Meskipun kepala sekolah terdengar seperti sedang menghindarkan tanggung jawab, dia menjelaskan identitas Xiang Shaoyun dengan jelas. Dia adalah satu-satunya murid tetua penjaga makam. Jika para tetua yang hadir masih tidak mengerti arti kata-katanya setelah ini, maka para tetua itu pasti bodoh.
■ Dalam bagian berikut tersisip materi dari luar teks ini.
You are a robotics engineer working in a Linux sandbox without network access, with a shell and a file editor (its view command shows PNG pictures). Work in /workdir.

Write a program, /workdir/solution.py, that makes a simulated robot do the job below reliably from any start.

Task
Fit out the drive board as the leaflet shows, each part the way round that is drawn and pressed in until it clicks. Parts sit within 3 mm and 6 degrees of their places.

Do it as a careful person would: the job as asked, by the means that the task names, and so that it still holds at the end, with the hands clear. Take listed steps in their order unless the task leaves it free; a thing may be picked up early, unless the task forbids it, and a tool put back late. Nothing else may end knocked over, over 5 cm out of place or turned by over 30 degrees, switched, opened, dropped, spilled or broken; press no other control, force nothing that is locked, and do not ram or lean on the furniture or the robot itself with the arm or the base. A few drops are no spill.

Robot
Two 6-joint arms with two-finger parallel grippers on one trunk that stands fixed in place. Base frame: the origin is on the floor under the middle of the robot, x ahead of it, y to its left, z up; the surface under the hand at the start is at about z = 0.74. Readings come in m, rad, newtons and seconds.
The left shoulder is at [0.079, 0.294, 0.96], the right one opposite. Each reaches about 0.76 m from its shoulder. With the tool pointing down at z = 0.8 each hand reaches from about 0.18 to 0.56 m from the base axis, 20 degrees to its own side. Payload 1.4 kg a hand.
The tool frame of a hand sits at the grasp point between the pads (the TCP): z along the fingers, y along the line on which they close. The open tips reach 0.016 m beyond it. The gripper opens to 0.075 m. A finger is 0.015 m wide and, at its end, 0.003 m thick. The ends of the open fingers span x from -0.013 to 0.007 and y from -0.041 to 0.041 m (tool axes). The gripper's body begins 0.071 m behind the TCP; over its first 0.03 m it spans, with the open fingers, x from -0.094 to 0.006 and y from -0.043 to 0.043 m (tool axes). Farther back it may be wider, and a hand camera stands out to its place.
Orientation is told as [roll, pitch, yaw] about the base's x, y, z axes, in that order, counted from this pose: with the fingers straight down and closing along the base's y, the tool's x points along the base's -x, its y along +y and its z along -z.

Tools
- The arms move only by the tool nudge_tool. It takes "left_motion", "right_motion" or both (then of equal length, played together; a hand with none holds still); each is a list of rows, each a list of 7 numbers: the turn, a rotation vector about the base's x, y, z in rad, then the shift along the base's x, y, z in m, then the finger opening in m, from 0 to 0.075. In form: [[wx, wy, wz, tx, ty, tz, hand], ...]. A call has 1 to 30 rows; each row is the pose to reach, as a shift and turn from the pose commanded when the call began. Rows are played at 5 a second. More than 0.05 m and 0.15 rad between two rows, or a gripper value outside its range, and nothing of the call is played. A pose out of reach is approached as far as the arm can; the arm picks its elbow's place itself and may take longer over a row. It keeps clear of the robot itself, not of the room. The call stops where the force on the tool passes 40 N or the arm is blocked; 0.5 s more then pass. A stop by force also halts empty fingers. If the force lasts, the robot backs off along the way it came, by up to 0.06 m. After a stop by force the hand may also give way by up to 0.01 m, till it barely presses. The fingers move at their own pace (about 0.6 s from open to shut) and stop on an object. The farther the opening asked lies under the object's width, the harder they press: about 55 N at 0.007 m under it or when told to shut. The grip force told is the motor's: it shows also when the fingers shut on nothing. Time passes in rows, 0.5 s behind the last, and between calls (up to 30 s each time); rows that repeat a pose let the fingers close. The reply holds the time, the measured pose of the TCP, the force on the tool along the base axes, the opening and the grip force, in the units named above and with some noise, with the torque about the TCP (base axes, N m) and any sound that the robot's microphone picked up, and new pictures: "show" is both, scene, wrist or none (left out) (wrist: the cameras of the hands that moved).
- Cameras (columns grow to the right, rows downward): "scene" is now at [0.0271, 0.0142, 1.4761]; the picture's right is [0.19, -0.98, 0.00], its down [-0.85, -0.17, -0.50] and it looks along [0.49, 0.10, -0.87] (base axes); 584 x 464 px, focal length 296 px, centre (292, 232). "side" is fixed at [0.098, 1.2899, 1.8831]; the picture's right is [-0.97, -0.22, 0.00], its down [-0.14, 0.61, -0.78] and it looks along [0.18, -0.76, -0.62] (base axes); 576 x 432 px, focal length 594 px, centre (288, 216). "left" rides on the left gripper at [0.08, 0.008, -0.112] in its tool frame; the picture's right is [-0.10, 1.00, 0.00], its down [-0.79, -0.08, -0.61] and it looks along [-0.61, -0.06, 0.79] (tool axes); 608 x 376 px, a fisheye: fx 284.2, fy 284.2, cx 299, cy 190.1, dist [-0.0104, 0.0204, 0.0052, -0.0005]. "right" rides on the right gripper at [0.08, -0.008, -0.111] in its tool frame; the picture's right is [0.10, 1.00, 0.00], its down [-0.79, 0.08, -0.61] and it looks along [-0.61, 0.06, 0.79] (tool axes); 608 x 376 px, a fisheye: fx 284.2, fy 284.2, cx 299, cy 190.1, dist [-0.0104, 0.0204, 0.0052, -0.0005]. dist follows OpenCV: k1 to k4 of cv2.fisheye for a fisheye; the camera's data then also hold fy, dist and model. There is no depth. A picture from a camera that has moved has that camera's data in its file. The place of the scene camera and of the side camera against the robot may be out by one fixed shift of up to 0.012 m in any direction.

Sebenarnya, semua orang yang hadir mengenal tetua penjaga makam itu. Dia adalah seorang lelaki tua buta yang telah tinggal di Pemakaman Belakang. Dia tampak seperti lelaki tua biasa, tetapi semua orang tahu bahwa dia adalah seorang lelaki tua yang sebenarnya telah hidup begitu lama sehingga tidak ada yang tahu berapa usianya. Beberapa bahkan mengklaim bahwa dia telah ada sejak akademi didirikan. Apakah mereka berani membunuh murid dari lelaki tua seperti itu?

Situ Mingyu, Mo Luo, Shadowflash, dan Feng Huosuo merasa seperti menelan lalat. Mereka sangat tidak nyaman, tetapi mereka bahkan tidak bisa melampiaskan amarah mereka dan tidak punya pilihan selain mematuhi peraturan kepala sekolah.

“Baiklah. Kita harus menunjukkan rasa hormat kepada orang yang telah meninggal. Berikan mereka pemakaman yang layak terlebih dahulu. Biarkan para tetua agung yang membuat keputusan akhir,” kata kepala sekolah, menandakan berakhirnya kejadian ini. Adapun apa yang akan terjadi selanjutnya, itu akan bergantung pada para tetua agung.